前半、浦和 橋岡の背後を上手く使うことが出来ていたのには、立田の機転を利かせた持ち運びも有効であったと感じる場面でした。
③守備は外回りに追い込みたい
守備は相手を出来るだけ外側に追い出していくことが原則になります。
浦和とは対照的にエスパルスは前線からプレッシングをかけていく守備を行っていましたが、これにより中央の空間が空いてしまう場面がありました。
この場面では、カルリーニョスが起点となり相手ビルドアップに制限をかけていき、相手人数に対して、エスパルスもきっちりと人数を合わせてプレッシングをかけることが出来ていました。

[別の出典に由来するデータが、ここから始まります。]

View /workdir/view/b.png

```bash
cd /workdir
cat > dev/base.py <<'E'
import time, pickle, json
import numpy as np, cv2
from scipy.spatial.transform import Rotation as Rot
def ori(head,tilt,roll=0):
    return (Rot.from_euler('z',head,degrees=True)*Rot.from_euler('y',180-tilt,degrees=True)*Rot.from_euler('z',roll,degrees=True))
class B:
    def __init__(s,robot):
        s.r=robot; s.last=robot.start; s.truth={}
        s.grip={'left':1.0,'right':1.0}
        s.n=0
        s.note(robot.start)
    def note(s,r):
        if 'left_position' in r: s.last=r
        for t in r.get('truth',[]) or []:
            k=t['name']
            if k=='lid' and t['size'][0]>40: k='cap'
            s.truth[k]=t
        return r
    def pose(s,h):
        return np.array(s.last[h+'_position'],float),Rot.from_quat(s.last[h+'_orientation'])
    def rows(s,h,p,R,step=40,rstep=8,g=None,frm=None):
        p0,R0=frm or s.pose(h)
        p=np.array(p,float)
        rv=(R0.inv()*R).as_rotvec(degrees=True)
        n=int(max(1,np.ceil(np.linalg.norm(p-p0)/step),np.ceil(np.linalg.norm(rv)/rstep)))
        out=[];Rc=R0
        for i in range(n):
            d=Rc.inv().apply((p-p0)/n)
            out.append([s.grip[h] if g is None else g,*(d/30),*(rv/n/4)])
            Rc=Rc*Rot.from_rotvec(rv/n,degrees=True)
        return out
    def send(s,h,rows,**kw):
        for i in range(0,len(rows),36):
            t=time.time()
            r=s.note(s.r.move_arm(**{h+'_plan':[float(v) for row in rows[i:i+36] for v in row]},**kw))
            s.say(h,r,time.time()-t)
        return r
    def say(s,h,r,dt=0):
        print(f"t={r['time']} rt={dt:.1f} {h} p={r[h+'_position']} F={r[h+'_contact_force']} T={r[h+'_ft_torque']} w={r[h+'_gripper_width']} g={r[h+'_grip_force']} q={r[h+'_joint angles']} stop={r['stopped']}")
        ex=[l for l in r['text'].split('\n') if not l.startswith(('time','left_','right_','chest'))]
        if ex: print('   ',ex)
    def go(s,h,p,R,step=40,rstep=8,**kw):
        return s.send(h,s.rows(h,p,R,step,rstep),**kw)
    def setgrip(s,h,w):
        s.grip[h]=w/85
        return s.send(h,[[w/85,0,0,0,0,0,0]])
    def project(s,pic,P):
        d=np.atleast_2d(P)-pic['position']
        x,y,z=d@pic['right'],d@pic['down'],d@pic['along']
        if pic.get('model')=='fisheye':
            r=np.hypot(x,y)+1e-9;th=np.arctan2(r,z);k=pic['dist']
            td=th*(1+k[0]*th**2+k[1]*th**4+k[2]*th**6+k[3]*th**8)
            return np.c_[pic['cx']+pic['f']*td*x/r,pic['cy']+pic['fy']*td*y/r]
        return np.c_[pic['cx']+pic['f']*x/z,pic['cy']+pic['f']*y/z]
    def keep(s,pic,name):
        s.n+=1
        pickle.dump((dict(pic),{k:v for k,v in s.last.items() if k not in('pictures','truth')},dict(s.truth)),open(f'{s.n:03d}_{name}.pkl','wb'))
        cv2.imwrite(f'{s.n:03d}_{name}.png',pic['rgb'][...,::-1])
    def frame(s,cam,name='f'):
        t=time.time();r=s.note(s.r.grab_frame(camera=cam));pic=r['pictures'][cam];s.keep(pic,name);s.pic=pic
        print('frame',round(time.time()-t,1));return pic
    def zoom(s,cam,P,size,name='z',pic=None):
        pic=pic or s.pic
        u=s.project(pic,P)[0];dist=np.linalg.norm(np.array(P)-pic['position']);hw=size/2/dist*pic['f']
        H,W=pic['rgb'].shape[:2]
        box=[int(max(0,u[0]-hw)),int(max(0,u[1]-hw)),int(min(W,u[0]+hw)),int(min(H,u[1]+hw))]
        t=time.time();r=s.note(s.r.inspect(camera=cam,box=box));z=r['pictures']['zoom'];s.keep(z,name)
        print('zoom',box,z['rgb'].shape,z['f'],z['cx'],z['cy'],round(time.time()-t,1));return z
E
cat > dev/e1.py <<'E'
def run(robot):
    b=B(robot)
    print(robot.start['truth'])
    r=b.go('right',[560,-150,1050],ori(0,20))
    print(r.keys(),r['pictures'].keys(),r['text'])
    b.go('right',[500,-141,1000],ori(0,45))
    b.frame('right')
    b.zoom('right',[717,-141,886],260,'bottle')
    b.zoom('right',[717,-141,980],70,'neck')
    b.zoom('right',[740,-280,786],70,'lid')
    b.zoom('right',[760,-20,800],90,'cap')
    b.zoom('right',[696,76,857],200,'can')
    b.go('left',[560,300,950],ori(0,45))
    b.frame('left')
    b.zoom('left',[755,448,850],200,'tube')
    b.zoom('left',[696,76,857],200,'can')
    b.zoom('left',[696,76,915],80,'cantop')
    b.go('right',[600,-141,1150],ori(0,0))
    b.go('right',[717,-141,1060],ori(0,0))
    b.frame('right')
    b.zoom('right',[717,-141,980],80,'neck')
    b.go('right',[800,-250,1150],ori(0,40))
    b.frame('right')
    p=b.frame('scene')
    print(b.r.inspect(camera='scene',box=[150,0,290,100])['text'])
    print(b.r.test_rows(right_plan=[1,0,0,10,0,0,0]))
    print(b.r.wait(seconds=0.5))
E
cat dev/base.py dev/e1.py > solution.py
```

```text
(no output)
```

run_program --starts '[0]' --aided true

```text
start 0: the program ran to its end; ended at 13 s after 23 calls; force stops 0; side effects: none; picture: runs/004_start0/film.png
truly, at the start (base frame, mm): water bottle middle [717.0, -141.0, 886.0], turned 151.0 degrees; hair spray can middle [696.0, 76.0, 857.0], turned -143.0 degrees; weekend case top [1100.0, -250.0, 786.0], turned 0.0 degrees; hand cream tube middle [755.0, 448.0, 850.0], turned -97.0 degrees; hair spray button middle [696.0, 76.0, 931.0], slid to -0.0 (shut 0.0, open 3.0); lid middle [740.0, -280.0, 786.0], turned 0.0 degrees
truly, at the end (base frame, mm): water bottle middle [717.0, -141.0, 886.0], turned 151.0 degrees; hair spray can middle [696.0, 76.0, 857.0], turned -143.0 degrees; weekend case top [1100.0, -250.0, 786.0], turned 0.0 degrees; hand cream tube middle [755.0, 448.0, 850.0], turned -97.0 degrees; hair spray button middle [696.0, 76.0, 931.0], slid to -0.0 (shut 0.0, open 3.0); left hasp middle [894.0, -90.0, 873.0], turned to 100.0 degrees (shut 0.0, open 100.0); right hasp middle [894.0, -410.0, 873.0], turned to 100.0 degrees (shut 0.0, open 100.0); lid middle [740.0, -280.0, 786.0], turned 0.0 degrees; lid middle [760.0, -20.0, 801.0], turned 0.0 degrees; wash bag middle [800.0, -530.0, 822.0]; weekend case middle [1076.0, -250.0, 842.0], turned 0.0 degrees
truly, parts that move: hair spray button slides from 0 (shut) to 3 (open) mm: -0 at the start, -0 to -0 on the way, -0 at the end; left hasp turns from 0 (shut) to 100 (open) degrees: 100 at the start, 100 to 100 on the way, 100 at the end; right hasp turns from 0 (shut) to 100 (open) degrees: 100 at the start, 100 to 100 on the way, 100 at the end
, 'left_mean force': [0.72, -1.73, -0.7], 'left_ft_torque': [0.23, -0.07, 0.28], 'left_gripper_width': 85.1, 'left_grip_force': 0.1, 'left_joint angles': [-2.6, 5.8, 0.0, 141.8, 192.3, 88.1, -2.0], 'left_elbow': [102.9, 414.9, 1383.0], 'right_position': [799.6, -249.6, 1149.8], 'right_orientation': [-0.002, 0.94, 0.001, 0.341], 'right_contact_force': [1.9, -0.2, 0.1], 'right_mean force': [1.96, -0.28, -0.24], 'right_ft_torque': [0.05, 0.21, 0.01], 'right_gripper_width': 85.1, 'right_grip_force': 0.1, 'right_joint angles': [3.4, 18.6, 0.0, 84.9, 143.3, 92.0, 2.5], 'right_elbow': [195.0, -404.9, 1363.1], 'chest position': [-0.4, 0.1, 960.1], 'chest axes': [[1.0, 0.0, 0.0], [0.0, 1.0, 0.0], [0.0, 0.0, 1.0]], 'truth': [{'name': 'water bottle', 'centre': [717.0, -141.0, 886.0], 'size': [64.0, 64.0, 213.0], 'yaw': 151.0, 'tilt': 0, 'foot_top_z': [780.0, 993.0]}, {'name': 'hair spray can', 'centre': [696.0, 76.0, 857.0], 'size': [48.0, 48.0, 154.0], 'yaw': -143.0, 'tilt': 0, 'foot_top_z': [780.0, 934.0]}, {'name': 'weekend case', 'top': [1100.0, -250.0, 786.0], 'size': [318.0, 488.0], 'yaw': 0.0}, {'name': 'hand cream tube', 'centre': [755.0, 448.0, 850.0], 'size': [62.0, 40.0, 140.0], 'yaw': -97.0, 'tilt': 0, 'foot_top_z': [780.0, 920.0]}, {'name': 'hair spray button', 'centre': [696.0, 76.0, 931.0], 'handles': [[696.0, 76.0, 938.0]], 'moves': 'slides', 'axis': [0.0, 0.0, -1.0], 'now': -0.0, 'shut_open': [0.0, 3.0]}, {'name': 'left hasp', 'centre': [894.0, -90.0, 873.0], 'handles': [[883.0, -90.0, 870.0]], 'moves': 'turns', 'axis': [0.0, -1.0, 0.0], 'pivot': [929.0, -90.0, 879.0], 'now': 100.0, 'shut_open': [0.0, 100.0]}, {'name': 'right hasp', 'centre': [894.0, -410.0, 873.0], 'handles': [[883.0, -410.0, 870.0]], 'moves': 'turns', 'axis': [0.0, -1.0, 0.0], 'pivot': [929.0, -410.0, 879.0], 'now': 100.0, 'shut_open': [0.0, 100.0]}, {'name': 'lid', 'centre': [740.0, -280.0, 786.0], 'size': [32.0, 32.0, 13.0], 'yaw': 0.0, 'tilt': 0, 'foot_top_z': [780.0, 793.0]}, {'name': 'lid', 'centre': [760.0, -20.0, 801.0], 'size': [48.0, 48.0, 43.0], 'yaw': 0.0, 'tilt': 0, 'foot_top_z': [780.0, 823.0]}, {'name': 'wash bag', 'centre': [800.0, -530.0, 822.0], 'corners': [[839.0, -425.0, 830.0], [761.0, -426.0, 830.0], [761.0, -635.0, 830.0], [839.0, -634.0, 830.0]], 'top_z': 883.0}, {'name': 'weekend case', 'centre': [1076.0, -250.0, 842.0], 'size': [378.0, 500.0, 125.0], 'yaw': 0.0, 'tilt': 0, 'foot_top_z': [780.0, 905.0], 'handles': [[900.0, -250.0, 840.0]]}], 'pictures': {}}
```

しかし、一瞬、西澤の青木への寄せが遅れたところで、下りてきた杉本に中央のスペースを使われ、エヴェルトンに落としたところから中央を突破されました。
前後半を通じて、中央にパスを通され、守備組織を突破される場面があり、特にこの場面は前線のプレッシングで改善できる場面だったと思います。
④後藤の初ゴールはまたもお預け
この試合も攻守にわたり顔を出し、エスパルスにとって欠かせない存在となった後藤。この試合でも決定機を生み出しますが、もう少しのところで防がれてしまいました。
この場面は、相手のカウンターを立田のすばらしいカバーで防いだ後のカウンターでした。浦和 槙野、デンの2枚に対し、エスパルスは金子、カルリーニョス、後藤の3枚と数的優位な状況での絶好のチャンスでした。
結果的にデンがカルリーニョスと後藤、両方をケア出来るすばらしい位置取りで決定機を阻止しましたが、この2人の動きをもう少しはっきりさせれば、得点につながったかもしれません。
上図、オレンジ線のように、カルリーニョスが直線的にニアサイドに走りこめば、デンをより明確に引き付けることが出来たと思いますし、デンがこなければ、金子→カルリーニョスへとつなぎ、カルリーニョスがフリーでシュートを打つことが出来ました。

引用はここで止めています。